За последним поворотом. Рассказ

Сергей Алексеевич закрыл книжку, быстро положил ее на  край кровати (понятно было: читал без интереса, или только  пролистывал), встал, поздоровался. Представились.
— Да, будем пока вдвоем, — он с бодрой предупредительностью глянул по  сторонам, словно стараясь угадать, какое место вошедшему больше по душе.  — Кроватей много, устраивайтесь хоть где. А завтра меня уже не будет.

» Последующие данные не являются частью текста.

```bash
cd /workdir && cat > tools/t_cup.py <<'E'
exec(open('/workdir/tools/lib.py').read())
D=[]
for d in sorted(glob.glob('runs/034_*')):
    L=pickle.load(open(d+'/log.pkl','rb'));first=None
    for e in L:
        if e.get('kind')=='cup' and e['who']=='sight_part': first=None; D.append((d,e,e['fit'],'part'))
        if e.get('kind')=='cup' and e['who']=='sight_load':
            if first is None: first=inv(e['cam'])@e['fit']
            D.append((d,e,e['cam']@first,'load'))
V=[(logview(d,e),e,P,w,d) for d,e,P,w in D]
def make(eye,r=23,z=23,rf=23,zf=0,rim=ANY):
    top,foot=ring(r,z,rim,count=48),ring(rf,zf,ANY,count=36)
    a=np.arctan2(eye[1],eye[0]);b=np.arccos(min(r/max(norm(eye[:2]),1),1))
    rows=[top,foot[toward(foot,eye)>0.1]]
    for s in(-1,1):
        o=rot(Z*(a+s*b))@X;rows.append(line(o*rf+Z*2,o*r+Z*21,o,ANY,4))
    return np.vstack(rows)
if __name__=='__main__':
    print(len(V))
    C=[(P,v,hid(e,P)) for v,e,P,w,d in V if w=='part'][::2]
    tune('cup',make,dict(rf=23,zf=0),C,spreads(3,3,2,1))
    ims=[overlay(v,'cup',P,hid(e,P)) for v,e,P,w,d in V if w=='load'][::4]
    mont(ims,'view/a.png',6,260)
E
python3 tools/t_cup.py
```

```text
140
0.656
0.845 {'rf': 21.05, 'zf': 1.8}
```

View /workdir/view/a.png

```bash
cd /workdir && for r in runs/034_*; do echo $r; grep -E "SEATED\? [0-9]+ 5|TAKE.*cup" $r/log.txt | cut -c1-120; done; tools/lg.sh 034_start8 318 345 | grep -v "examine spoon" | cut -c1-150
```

— Уезжаете? — приветливо ответил Виктор, подлаживая сумку под кровать,  которая спинкой упиралась в большую беленую печь (можно было устроиться и  у окна, напротив Сергея Алексеевича, но Виктор из деликатности не стал  тесниться).
— Двух дней мне хватило, — Сергей Алексеевич снова занял полулежачее  положение, машинально взял книжку («Как терпеть недостатки ближних»,  прочел Виктор) и примостил ее на животе. — Больше и не нужно. Для меня,  по крайней мере. А вы какими судьбами? Паломник?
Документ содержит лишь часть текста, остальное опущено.